We laugh about our roads in Africa. We swap stories about near misses and narrow escapes. We rubberneck at accident sites. Our newspapers record body counts and show uncensored pictures of mashed bodywork and mangled body parts.
And while we live with this as part of daily life, our more active Governments press ahead with ever more ambitious plans to upgrade our infrastructure. Good for them, and good for us too in the long term.
The transition can be somewhat terrifying however. Outside Nairobi we have highways being constructed that would put California to shame, but while they are being constructed you would scarcely believe the mayhem. Eight lanes shrink to one in a 500m stretch.
No road markings and signs in Chinese English add to the sport. Then Kenyans need only the slightest blockage to provoke a mass crossing of carriageways, a zigzagging up verges, and a pointing of bonnets in every direction you can imagine. Grand Theft Auto has nothing on this.

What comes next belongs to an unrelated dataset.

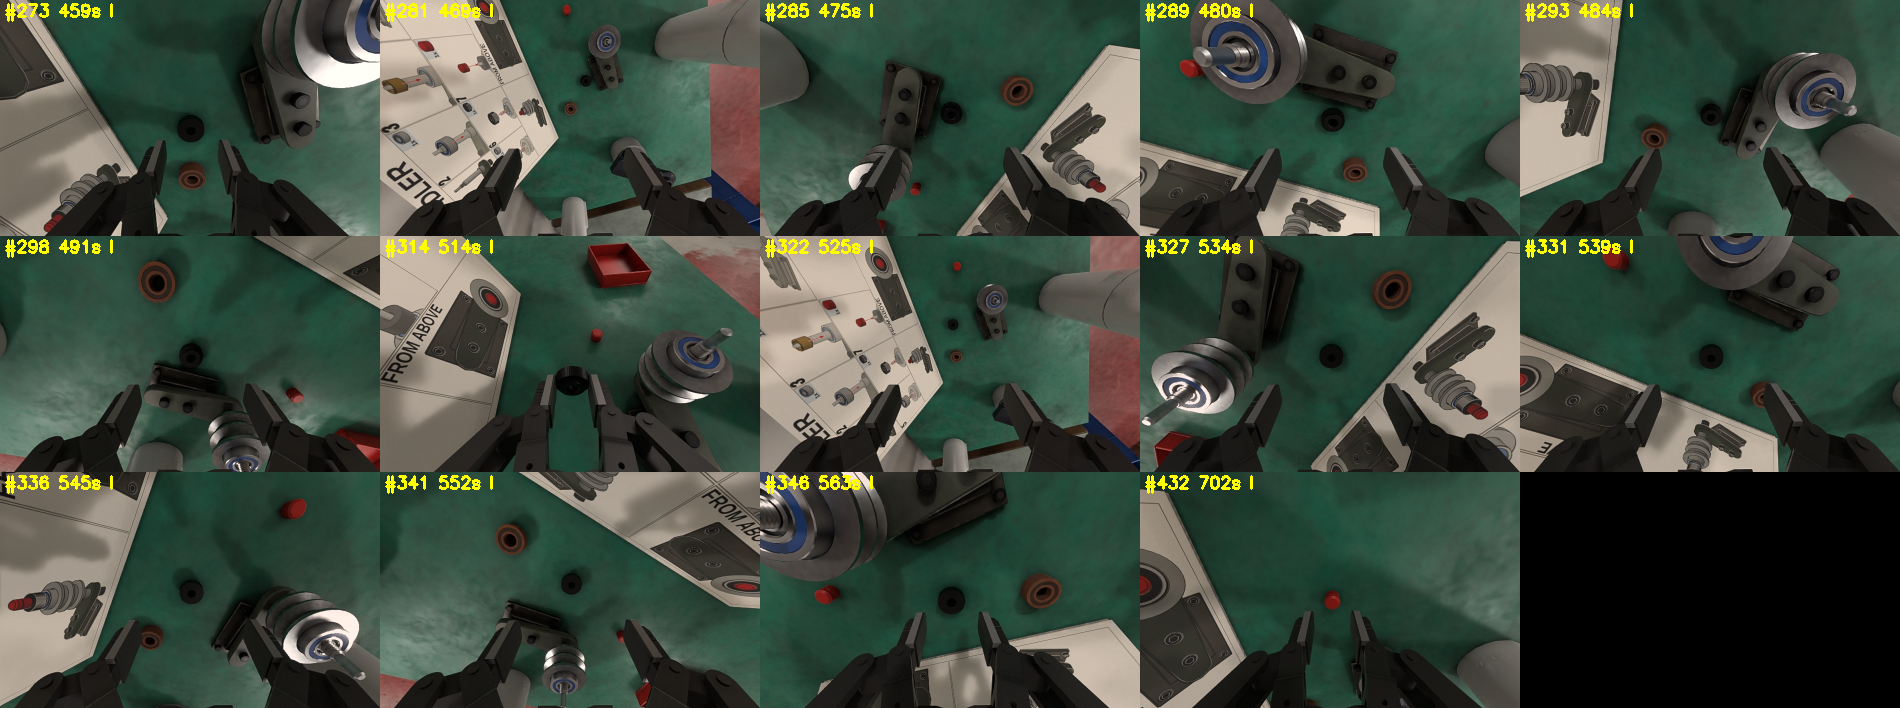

But the fact is that roads kill more Africans than anything else on this Continent. More than Malaria; more than AIDS. From the quietly disciplined tarmac of Rwandan highways to the gridlock that is greater Lagos, the body count is mounting.
So while this continues, and while our leaders plan multi-lane elevated highways (wait for the accidents on those), I think there is an opportunity for brands to help out.
First of all, brands are great communicators. And the people who build brands consider their target audiences (in this case groups most at risk on the road) look for insights (attitudes to road use, vehicle serviceability, actually qualifying for a driving licence) and develop clear messaging.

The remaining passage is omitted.